Попутчики менялись, но чаще других рядом с командующим оказывались Федосюткин и Мартынов. Заодно появлялась лишняя минутка, чтобы частности обсудить, без отрыва от бурной деятельности. А частности — это совсем не обязательно мелочи. Скажем, сорок пять тонн ГСМ — это внушительно. А ежели учесть, что до них всего-то полчаса пути, так и вовсе подарок судьбы. И не успеть толком воспользоваться им — идиотизм, если не преступление. Так что еще пару машин в деревню с красивым русским именем Лубянки направить просто необходимо.

…Годунов понятия не имел, насколько был прав, мысленно поименовав содержимое лубянских складов подарком.

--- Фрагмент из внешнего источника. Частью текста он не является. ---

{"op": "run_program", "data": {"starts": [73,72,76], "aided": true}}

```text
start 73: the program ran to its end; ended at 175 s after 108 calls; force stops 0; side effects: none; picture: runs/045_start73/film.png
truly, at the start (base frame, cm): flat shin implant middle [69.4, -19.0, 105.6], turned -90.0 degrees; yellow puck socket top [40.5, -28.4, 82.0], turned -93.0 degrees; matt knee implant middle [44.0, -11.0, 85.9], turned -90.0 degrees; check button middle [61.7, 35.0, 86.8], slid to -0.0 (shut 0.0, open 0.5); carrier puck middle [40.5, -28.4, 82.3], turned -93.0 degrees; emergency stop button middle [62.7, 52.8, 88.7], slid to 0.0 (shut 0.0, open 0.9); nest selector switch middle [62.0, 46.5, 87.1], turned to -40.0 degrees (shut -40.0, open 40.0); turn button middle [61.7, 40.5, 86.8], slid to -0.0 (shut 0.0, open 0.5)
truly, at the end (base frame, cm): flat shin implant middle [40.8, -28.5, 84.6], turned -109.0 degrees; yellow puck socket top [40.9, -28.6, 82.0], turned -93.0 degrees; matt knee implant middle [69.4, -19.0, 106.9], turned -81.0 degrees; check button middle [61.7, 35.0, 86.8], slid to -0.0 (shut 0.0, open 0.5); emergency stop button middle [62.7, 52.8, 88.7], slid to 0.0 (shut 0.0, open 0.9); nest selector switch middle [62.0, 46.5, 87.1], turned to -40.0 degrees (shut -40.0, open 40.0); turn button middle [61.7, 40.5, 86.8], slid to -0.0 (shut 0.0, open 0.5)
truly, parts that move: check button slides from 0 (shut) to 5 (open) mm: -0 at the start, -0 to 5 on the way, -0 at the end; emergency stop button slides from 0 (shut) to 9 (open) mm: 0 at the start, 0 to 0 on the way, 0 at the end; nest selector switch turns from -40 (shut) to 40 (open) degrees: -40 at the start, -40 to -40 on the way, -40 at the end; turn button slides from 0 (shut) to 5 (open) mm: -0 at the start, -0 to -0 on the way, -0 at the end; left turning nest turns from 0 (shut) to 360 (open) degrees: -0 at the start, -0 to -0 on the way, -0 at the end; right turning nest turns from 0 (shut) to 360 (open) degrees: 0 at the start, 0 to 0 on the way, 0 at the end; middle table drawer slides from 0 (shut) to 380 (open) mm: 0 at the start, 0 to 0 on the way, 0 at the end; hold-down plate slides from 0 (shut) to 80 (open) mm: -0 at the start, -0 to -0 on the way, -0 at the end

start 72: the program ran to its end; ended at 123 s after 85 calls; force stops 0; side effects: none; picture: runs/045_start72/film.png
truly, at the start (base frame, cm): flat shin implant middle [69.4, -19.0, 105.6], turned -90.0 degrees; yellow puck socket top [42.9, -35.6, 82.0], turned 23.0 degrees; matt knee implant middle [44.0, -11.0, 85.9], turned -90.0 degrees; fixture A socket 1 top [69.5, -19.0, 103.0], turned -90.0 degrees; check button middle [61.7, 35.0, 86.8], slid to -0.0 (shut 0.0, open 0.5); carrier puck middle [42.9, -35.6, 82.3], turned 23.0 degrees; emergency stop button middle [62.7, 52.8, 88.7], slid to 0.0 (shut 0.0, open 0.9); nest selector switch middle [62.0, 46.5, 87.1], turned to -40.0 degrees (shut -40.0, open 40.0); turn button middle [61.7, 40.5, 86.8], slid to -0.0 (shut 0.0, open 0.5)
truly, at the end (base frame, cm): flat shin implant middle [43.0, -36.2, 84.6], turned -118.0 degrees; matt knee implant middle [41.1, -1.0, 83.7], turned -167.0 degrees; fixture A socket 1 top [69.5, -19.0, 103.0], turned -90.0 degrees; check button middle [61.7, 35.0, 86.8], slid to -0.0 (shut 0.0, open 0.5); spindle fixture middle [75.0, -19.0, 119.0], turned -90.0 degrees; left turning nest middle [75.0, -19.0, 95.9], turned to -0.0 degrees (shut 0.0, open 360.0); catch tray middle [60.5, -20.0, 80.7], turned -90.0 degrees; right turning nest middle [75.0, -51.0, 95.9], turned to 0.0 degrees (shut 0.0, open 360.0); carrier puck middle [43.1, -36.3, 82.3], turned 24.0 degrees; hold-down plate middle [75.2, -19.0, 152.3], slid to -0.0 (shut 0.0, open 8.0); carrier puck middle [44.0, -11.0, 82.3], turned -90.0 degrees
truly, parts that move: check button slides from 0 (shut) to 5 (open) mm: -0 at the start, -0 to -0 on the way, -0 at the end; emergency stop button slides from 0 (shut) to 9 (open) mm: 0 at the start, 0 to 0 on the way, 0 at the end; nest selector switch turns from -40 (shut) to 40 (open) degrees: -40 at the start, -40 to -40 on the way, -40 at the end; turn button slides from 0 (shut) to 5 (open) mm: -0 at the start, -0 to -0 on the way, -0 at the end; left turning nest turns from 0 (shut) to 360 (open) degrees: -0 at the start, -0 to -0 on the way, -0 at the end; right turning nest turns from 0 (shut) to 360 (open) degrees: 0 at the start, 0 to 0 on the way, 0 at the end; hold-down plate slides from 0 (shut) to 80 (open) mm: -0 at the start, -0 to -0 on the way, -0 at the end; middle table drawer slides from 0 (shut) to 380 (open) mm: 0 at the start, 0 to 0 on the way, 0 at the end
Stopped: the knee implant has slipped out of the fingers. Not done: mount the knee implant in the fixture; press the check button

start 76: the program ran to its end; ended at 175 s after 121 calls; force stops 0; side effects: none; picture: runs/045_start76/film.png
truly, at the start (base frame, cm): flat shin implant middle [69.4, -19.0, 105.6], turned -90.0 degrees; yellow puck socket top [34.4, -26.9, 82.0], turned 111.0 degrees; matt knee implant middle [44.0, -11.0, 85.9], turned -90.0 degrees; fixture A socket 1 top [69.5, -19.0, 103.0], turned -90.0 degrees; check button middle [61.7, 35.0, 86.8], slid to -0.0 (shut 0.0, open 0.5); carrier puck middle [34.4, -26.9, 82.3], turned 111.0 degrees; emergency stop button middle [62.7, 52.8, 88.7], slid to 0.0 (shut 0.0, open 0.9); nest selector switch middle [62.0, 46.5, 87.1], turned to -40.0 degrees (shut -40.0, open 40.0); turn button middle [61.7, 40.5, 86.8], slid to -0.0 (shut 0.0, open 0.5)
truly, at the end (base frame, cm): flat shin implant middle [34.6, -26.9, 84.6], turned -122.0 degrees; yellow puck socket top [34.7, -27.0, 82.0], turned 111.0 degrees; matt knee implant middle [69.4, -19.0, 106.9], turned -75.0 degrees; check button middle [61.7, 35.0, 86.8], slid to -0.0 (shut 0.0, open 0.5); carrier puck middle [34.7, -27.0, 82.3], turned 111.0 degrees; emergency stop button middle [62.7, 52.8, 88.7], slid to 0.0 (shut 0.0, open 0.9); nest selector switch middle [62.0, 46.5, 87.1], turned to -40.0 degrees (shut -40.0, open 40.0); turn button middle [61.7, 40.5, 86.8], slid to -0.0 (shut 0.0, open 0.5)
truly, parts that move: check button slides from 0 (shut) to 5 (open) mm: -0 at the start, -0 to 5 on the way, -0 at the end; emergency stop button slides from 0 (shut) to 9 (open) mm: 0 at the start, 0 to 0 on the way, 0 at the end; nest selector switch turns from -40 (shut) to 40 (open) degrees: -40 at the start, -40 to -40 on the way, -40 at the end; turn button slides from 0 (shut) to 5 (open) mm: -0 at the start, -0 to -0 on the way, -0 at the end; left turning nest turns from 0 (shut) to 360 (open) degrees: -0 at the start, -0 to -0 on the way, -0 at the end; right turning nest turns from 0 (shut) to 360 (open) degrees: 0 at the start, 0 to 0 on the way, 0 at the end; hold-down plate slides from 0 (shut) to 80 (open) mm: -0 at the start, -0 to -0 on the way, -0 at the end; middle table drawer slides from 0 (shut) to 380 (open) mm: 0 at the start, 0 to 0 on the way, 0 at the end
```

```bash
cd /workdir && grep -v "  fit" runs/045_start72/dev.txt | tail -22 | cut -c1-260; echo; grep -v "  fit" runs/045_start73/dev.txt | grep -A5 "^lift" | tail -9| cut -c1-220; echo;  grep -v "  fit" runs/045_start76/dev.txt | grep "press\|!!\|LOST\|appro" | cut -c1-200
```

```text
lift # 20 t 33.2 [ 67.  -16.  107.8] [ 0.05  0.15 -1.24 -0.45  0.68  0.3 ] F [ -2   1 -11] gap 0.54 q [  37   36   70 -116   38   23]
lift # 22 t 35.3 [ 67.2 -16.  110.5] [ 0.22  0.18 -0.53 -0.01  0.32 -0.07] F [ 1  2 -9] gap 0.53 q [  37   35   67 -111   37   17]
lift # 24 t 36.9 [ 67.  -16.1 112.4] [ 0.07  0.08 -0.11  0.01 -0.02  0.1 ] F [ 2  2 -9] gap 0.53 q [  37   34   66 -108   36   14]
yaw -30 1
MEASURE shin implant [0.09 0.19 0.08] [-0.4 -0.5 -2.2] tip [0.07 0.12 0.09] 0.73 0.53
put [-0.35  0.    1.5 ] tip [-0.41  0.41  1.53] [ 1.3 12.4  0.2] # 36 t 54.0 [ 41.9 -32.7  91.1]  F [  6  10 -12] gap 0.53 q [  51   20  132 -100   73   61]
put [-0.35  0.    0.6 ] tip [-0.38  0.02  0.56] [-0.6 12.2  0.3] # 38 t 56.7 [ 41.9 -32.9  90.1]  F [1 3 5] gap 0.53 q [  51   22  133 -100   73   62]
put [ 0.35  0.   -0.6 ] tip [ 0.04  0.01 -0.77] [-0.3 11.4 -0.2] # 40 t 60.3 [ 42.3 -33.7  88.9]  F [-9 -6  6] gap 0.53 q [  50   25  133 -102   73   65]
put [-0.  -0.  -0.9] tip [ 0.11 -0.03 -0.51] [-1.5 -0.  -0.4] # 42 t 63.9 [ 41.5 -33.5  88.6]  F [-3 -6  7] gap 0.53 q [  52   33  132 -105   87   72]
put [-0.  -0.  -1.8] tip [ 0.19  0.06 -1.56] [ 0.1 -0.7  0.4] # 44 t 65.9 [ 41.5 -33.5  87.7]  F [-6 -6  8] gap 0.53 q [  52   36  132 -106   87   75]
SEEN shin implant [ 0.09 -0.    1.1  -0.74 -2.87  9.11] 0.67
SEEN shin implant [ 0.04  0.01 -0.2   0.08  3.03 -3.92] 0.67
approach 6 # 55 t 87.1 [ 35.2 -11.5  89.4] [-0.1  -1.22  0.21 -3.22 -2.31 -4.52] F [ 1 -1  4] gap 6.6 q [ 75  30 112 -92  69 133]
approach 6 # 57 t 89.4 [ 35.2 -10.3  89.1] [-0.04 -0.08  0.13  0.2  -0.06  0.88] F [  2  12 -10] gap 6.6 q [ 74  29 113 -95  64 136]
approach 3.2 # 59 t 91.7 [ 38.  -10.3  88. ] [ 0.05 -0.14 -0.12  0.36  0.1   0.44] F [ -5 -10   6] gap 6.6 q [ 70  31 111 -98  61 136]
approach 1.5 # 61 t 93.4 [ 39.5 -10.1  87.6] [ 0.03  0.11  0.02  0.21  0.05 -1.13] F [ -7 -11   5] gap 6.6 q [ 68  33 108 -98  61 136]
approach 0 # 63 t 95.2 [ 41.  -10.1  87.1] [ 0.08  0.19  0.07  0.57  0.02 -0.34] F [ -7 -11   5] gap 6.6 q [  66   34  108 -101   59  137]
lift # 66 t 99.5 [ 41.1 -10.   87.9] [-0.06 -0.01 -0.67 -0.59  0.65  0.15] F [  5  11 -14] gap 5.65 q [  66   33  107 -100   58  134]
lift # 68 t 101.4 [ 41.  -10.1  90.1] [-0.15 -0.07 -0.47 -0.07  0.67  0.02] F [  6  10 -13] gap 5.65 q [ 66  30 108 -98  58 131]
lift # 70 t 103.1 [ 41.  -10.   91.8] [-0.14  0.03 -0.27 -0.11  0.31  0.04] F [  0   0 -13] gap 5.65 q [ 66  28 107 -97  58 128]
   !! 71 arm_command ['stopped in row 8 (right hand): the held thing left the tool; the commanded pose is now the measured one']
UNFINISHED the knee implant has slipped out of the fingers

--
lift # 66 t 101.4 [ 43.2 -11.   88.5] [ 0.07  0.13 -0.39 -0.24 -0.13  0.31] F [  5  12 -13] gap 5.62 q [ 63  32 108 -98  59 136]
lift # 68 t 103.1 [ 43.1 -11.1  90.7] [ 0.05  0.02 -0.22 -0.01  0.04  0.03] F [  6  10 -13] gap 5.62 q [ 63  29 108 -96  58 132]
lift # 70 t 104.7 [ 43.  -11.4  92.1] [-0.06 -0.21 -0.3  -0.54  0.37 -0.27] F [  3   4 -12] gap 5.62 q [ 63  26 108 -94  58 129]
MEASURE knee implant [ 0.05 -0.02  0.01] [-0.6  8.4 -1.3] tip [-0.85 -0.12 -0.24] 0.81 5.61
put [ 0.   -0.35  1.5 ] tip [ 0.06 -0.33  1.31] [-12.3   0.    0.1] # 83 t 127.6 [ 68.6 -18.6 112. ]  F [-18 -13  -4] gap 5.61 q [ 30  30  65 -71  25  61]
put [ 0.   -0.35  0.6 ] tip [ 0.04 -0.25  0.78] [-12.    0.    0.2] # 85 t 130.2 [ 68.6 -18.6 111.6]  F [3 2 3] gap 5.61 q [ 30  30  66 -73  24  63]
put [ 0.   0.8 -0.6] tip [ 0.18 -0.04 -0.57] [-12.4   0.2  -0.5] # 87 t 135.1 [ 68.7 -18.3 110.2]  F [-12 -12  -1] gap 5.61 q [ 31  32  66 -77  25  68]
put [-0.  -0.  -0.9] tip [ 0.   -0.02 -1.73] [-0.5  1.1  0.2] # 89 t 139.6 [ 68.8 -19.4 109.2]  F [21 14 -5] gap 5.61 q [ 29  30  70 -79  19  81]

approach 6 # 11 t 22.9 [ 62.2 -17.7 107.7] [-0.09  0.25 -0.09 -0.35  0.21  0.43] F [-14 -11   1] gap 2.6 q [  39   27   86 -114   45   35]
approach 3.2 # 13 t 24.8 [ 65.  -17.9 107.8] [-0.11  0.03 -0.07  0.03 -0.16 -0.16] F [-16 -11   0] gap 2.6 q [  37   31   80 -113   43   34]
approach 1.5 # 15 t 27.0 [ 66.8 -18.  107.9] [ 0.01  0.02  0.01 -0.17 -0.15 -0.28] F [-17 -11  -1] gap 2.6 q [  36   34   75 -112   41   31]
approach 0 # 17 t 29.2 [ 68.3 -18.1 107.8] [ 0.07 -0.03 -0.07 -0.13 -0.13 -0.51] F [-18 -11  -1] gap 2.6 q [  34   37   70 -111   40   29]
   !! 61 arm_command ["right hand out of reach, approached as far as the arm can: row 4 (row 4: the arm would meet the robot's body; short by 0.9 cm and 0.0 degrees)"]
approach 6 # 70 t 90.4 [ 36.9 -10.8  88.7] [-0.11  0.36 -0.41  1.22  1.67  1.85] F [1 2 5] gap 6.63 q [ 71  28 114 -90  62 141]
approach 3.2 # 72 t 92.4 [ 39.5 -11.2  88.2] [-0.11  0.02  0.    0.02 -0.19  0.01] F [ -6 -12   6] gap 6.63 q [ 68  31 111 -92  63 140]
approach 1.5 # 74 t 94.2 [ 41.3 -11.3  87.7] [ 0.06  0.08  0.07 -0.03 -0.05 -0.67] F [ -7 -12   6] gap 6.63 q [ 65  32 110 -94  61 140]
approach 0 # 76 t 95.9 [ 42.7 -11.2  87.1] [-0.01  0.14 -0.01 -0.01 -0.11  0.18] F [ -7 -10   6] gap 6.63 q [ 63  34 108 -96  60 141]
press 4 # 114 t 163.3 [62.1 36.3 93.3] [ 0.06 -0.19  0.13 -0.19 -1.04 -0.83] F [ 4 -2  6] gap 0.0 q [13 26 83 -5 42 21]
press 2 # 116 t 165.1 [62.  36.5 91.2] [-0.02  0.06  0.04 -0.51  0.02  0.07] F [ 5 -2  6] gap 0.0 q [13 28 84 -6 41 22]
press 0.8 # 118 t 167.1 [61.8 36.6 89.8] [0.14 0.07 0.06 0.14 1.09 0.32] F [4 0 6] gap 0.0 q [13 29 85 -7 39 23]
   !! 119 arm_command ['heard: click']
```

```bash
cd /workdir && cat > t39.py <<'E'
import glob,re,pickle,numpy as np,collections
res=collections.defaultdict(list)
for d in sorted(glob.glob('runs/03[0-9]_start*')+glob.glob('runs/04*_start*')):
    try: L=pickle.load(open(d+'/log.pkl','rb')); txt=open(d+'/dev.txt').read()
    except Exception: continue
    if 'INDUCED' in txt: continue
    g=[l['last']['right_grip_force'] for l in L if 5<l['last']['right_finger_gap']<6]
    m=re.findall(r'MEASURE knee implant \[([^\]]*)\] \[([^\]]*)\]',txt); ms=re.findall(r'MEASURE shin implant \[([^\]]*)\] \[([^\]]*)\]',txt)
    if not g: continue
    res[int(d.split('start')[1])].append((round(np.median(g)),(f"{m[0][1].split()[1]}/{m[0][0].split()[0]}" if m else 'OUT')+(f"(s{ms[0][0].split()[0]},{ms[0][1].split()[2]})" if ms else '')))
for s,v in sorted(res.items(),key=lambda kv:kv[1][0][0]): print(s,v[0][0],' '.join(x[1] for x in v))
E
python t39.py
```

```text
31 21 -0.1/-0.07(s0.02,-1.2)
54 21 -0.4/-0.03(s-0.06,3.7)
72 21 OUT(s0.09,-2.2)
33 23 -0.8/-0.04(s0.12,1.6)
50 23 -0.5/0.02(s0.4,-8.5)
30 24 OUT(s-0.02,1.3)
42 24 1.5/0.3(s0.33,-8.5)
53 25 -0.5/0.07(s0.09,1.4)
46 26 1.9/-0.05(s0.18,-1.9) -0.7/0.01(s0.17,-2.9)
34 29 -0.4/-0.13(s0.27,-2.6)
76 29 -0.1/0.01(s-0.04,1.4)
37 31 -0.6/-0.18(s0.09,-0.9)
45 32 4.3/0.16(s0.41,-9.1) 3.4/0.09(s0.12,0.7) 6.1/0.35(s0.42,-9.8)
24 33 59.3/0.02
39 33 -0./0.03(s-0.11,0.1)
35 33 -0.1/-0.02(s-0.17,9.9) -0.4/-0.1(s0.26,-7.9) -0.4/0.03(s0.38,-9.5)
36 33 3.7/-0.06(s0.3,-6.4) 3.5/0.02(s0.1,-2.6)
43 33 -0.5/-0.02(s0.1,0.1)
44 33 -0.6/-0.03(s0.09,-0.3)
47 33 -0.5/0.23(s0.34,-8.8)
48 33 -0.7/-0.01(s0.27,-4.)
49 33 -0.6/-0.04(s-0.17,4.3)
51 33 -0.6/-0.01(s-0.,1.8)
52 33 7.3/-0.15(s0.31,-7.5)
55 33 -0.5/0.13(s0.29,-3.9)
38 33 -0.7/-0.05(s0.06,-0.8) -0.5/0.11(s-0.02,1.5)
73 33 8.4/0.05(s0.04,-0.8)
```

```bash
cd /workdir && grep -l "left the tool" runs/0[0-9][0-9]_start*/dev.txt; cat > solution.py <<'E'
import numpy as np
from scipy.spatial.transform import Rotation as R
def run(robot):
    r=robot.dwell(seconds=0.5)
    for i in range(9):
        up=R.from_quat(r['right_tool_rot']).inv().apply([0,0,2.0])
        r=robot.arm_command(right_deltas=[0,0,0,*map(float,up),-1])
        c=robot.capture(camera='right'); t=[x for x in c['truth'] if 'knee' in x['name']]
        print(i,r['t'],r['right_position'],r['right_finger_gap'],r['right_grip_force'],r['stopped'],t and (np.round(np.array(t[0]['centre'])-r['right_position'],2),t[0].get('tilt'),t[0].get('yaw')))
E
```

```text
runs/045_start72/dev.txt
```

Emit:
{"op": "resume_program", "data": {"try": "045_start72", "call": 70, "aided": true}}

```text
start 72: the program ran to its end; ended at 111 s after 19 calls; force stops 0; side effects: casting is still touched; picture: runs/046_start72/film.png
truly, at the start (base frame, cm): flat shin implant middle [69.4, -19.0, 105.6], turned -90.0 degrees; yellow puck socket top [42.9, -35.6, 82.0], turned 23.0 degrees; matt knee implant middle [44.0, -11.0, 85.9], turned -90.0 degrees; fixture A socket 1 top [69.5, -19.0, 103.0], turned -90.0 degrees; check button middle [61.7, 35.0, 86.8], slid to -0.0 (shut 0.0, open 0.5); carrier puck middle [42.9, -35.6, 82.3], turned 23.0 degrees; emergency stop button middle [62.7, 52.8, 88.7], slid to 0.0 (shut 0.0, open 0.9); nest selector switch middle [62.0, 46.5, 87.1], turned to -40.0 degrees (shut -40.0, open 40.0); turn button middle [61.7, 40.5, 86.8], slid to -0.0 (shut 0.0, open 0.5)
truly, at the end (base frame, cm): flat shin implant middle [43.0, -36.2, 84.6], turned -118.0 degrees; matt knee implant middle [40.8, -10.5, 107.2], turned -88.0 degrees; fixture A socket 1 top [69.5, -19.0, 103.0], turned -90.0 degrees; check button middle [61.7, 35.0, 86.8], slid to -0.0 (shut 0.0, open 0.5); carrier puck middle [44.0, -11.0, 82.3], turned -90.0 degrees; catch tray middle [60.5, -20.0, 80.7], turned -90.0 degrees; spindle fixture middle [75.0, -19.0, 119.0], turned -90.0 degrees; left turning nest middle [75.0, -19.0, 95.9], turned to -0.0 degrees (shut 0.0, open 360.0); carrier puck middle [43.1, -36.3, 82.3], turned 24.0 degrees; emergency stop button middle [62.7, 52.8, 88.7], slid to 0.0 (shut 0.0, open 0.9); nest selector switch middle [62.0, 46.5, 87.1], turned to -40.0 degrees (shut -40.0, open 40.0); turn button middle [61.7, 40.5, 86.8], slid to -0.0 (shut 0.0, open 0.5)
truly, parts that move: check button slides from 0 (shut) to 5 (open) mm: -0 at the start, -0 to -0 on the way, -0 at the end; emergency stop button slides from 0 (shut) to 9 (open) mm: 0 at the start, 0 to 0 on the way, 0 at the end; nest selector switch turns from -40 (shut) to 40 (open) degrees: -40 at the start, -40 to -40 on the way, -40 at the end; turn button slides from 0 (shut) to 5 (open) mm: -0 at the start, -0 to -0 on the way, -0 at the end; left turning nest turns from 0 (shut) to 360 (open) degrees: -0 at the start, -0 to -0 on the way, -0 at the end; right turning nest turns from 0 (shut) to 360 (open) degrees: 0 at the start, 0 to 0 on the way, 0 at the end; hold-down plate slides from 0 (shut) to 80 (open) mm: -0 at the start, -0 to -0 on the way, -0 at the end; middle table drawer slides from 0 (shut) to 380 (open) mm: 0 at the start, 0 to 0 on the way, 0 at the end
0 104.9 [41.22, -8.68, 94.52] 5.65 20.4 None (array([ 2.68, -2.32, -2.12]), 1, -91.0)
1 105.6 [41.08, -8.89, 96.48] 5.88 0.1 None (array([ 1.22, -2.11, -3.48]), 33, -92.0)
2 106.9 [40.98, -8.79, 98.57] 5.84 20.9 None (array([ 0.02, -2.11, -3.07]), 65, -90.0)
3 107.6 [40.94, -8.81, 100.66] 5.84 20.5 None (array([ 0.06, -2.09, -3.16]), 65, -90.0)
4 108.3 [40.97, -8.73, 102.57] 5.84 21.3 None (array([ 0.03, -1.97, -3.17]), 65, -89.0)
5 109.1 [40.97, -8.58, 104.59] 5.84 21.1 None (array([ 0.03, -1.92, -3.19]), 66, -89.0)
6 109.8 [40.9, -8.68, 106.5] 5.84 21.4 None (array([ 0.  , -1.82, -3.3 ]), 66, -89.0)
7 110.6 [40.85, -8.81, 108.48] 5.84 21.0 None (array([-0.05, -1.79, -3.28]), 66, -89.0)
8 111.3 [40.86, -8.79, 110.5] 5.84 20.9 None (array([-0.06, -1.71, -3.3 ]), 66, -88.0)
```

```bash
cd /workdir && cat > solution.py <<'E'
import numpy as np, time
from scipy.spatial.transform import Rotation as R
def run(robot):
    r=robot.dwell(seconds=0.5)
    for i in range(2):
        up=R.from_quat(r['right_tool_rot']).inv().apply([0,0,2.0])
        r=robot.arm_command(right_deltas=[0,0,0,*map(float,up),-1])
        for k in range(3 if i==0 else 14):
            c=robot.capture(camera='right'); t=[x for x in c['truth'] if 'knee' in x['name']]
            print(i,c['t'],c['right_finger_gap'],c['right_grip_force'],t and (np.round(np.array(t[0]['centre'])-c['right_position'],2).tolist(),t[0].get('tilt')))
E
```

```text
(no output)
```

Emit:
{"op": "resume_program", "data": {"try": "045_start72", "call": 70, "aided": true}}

Тем паче, представить себе не мог, что одним только своим распоряжением аккумулировать горючее в Дмитровске внес дополнительные коррективы в историю. Никаких хитрых взаимосвязей, никакого эпического, высокого эффекта бабочки; все просто, приземленно — эффект гусеницы, которой вместо ветки с сочными листьями подсунули сухую. Ибо в прежней истории "быстроходный Хайнц" был настолько стремителен и пока еще непуганно нахален, что оставил тылы далеко позади и в город вошел с почти опустошенными баками. Час-другой — вроде, пустяк, да не тогда, когда счет идет на эти самые часы. А тут — лубянская горючка, подарок если не царский, то уж княжеский — точно. На той дареной горючке и двинули к Орлу.

История пока еще не отклонилась от известного Годунову маршрута, но уже замедлила шаг.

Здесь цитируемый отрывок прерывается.